President Donald Trump likes to boast that he’s taken three cognitive tests since being elected to office and has aced them all.
But the 79-year-old president touting multiple assessments is not the sign of genius he might be making it out to be. For some in the medical community, it is actually a red flag.
Trump shared that he had taken a cognitive test during his first term, with a line that went viral where he bragged about being able to remember a series of words: “Person. Woman. Man. Camera. TV.”
In recent weeks, he’s brought up having taken multiple cognitive tests and bragged about being able to identify a bear first, then a squirrel.

But the Montreal Cognitive Assessment (MoCA) is meant to detect signs of dementia, Alzheimer’s disease, or other conditions, not measure IQ.
“If you have one MoCA, that’s like taking your temperature,” said Dr. Henry David Abraham, professor of psychiatry emeritus at Tufts University School of Medicine. " If a temperature is okay, you don’t come back every 10 minutes and take another temperature. But if it’s not okay, then you want to see where it’s going."
Abraham was careful not to offer a specific diagnosis and noted that the American public simply does not have the results, but Trump’s recent brags about taking the test multiple times raise questions about whether he’s slipping and by how much.
“When they’re repeated that way clinically, we are in fact looking for slippage. We want to know how quickly he’s going down. Has he gone off a cliff?” Abraham said. “We do know that the behavior is worrisome, that they looked at it three times.”

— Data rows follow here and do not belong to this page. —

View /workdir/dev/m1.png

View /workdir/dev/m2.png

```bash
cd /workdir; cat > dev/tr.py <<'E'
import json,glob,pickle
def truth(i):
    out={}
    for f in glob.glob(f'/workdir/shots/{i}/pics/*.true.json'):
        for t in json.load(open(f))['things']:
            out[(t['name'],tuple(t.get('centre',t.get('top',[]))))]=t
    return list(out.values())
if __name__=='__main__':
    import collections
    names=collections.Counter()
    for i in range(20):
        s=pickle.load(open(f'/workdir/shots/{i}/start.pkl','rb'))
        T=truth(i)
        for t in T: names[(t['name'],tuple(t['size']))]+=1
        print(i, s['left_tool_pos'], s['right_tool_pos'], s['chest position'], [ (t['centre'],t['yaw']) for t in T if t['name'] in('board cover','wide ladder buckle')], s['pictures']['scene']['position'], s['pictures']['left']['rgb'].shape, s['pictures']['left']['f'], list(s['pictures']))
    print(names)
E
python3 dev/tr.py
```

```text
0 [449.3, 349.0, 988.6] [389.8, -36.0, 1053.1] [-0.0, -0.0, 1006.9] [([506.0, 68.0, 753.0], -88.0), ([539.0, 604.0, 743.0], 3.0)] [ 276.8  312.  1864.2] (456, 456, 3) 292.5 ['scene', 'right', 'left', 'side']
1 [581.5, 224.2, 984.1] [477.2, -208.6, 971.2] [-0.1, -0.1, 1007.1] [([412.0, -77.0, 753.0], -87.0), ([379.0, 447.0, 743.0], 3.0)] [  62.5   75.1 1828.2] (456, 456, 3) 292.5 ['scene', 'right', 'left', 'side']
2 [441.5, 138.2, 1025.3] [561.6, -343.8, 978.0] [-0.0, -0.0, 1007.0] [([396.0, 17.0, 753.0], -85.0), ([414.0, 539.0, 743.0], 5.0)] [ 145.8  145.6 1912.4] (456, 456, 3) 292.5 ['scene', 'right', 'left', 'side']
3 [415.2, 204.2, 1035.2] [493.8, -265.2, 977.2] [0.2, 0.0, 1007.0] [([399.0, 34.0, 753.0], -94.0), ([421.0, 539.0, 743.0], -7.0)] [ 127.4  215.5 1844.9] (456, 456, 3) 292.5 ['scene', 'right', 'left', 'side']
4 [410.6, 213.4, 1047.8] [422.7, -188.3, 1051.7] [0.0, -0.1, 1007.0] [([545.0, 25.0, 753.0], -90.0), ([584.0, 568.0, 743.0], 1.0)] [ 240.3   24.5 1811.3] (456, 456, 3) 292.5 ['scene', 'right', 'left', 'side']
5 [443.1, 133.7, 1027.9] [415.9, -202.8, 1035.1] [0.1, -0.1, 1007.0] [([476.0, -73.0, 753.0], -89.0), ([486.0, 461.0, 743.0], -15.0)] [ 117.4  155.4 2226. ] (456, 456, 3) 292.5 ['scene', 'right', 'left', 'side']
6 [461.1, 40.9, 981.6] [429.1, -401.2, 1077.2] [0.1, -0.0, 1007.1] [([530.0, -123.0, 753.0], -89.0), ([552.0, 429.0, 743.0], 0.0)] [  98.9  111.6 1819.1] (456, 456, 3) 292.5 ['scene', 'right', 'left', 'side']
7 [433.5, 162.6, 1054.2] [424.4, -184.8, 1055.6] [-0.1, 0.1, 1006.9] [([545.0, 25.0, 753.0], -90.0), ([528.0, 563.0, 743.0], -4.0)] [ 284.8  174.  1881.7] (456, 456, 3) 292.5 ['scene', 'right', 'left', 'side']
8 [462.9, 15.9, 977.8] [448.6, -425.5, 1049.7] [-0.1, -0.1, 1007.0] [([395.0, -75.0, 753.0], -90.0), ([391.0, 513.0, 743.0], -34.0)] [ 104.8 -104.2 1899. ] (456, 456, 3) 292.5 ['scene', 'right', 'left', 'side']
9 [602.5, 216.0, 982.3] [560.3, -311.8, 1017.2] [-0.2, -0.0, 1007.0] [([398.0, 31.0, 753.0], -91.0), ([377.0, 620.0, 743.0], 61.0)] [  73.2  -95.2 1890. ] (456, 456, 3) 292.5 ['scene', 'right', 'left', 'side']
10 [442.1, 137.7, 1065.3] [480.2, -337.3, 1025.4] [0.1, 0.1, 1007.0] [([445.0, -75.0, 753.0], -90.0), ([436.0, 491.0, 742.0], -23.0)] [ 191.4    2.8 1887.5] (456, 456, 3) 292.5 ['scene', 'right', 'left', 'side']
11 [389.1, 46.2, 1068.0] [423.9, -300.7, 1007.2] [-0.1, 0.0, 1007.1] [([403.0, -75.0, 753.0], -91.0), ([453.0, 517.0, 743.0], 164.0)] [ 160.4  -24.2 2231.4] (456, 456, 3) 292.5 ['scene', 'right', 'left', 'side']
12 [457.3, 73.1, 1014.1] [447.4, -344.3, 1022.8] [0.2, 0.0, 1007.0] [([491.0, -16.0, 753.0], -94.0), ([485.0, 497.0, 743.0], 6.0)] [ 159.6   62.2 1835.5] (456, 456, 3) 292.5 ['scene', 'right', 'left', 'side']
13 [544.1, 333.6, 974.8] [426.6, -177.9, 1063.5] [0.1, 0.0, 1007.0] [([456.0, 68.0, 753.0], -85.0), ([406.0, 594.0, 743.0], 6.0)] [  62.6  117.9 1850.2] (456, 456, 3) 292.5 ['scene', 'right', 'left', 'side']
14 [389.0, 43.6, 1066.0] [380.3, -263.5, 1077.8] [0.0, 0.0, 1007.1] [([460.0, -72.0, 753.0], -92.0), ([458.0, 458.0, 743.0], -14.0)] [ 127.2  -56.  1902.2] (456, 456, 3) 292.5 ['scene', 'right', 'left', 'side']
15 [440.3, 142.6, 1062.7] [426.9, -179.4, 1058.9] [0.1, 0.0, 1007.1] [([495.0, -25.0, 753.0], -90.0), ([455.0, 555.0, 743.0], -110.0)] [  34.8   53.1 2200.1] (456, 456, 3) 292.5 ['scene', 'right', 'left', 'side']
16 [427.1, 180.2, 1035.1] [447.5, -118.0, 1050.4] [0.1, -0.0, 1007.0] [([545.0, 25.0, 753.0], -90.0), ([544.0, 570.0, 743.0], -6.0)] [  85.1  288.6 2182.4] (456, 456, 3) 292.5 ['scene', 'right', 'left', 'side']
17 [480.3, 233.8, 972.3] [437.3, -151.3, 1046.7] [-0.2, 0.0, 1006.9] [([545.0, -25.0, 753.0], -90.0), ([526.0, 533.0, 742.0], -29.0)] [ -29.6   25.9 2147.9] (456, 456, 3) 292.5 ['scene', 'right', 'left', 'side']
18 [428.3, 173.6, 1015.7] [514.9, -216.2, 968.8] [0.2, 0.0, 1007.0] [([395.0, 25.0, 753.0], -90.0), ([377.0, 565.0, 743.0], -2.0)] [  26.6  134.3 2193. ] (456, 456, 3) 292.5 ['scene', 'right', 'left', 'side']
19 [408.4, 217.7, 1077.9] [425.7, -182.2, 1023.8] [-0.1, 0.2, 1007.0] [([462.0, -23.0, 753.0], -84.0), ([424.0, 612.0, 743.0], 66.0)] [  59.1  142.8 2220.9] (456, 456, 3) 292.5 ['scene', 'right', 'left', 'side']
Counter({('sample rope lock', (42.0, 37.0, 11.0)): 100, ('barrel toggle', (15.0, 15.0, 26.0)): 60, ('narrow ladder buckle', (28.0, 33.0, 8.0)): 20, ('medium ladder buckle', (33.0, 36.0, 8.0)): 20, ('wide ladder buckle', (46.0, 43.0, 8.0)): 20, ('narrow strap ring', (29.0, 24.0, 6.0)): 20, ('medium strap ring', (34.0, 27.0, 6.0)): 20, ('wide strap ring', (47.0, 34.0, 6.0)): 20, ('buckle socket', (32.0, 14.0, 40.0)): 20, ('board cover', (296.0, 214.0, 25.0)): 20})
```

Trump claimed earlier this month that he took the cognitive test after being criticized as dumb.
“You have five doctors lined up. They’re all over the place. I said, ‘Should I take it?’ You know, I’ve had different phases,” Trump said. “They’ve said, ‘He’s a mad genius.’ I didn’t mind that too much. Then they said, ‘He’s a horrible human being.’ I don’t like that much. Then they said, ‘He’s really not a smart person at all.’ I really hated that, so I took a cognitive test,” Trump told a room of supporters in Florida.
But the president’s explanation of the test took a strange turn when he shared what he called one of the easier examples.
“You know, the first question is very easy. It’s a lion, a giraffe, a bear, and a shark. They say, ‘Which one is the bear?’” Trump said. “And everybody says ‘Oooooh.’ Thirty questions. Everyone says, very standard. It’s a very standard test, but very tough around those last 10 questions.”
Trump insisted that many people in the room at The Villages retirement community would not have been able to answer the last ten questions. He also argued President Barack Obama would not have passed it.
Just days later, at the White House, the president boasted again about taking three cognitive tests, during which he dished about another strange question while speaking at a Small Business Summit.
“The first question is very easy,” he declared. “You have a lion, a bear, an alligator, and a, what’s another good..? A squirrel. Which is the squirrel?”
The White House has not released the full details on Trump’s MoCA tests, so it’s not possible to know the truth about whether the president is exhibiting signs of decline, but Trump’s own declarations put the questions front and center.
White House physician Sean Barbabella has not been made available to answer them.
“That’s a political hot potato because suppose transparent Dr. Barbabella came forward and said, ‘Well, yeah, we gave him three MoCAs, because we’re tracking his cognitive function, and it’s been going downhill,’” Abraham explained. “Well, that’s important to know, Dr. Barbabella, how steep is that hill?”
The tests Trump has spent weeks bragging about, he called “serious stuff,” and that the safety of the country needs to be given a higher priority than the president’s right to confidentiality with his medical records.
“I think that pushes us to the edge of what physicians are capable of doing with their professionalism. We can look at the data. We can take histories, we can do exams. I can look at his MRI. I would look at his brain,” Abraham said. “These are questions that really need to be answered, and yet, politically, they are delicate and potentially explosive.”